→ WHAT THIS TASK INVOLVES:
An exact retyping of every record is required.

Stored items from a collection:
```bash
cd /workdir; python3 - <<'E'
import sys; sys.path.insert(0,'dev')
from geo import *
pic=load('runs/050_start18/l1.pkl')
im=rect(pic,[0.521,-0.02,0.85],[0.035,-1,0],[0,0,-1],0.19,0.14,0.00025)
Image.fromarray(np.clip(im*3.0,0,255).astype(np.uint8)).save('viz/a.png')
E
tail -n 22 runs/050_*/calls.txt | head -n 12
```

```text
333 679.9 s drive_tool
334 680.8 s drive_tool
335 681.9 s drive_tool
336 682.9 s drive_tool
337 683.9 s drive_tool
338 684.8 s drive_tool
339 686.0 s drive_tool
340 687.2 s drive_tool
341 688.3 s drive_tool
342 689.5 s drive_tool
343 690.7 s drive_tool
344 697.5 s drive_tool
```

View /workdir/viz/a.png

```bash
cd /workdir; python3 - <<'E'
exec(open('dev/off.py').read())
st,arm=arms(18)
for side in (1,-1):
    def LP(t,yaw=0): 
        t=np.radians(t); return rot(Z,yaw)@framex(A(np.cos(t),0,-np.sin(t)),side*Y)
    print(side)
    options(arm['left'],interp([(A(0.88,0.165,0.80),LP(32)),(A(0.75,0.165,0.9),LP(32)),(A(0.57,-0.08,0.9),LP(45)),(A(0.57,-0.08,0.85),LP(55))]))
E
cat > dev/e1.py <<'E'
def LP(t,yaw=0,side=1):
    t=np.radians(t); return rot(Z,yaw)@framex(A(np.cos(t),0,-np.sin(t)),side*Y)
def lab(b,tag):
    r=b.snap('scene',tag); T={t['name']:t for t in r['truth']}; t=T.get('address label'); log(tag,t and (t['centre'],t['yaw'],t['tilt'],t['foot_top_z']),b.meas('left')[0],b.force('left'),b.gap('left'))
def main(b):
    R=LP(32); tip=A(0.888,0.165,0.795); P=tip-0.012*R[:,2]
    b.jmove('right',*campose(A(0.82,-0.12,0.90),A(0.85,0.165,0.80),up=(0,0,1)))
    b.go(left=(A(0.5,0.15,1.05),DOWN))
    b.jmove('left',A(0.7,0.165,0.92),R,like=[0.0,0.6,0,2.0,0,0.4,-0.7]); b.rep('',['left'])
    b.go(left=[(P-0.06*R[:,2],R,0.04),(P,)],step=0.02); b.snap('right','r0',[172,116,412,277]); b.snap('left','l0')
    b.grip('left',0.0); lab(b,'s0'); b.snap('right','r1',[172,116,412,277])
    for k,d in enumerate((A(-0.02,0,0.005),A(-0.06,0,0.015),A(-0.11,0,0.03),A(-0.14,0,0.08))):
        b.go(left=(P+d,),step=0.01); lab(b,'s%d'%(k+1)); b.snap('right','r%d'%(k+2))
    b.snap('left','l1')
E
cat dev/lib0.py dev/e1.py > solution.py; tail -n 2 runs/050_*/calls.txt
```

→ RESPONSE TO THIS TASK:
```bash
cd /workdir; python3 - <<'E'
import sys; sys.path.insert(0,'dev')
from geo import *
pic=load('runs/050_start18/l1.pkl')
im=rect(pic,[0.521,-0.02,0.85],[0.035,-1,0],[0,0,-1],0.19,0.14,0.00025)
Image.fromarray(np.clip(im*3.0,0,255).astype(np.uint8)).save('viz/a.png')
E
tail -n 22 runs/050_*/calls.txt | head -n 12
```

```text
333 679.9 s drive_tool
334 680.8 s drive_tool
335 681.9 s drive_tool
336 682.9 s drive_tool
337 683.9 s drive_tool
338 684.8 s drive_tool
339 686.0 s drive_tool
340 687.2 s drive_tool
341 688.3 s drive_tool
342 689.5 s drive_tool
343 690.7 s drive_tool
344 697.5 s drive_tool
```

View /workdir/viz/a.png

```bash
cd /workdir; python3 - <<'E'
exec(open('dev/off.py').read())
st,arm=arms(18)
for side in (1,-1):
    def LP(t,yaw=0): 
        t=np.radians(t); return rot(Z,yaw)@framex(A(np.cos(t),0,-np.sin(t)),side*Y)
    print(side)
    options(arm['left'],interp([(A(0.88,0.165,0.80),LP(32)),(A(0.75,0.165,0.9),LP(32)),(A(0.57,-0.08,0.9),LP(45)),(A(0.57,-0.08,0.85),LP(55))]))
E
cat > dev/e1.py <<'E'
def LP(t,yaw=0,side=1):
    t=np.radians(t); return rot(Z,yaw)@framex(A(np.cos(t),0,-np.sin(t)),side*Y)
def lab(b,tag):
    r=b.snap('scene',tag); T={t['name']:t for t in r['truth']}; t=T.get('address label'); log(tag,t and (t['centre'],t['yaw'],t['tilt'],t['foot_top_z']),b.meas('left')[0],b.force('left'),b.gap('left'))
def main(b):
    R=LP(32); tip=A(0.888,0.165,0.795); P=tip-0.012*R[:,2]
    b.jmove('right',*campose(A(0.82,-0.12,0.90),A(0.85,0.165,0.80),up=(0,0,1)))
    b.go(left=(A(0.5,0.15,1.05),DOWN))
    b.jmove('left',A(0.7,0.165,0.92),R,like=[0.0,0.6,0,2.0,0,0.4,-0.7]); b.rep('',['left'])
    b.go(left=[(P-0.06*R[:,2],R,0.04),(P,)],step=0.02); b.snap('right','r0',[172,116,412,277]); b.snap('left','l0')
    b.grip('left',0.0); lab(b,'s0'); b.snap('right','r1',[172,116,412,277])
    for k,d in enumerate((A(-0.02,0,0.005),A(-0.06,0,0.015),A(-0.11,0,0.03),A(-0.14,0,0.08))):
        b.go(left=(P+d,),step=0.01); lab(b,'s%d'%(k+1)); b.snap('right','r%d'%(k+2))
    b.snap('left','l1')
E
cat dev/lib0.py dev/e1.py > solution.py; tail -n 2 runs/050_*/calls.txt
```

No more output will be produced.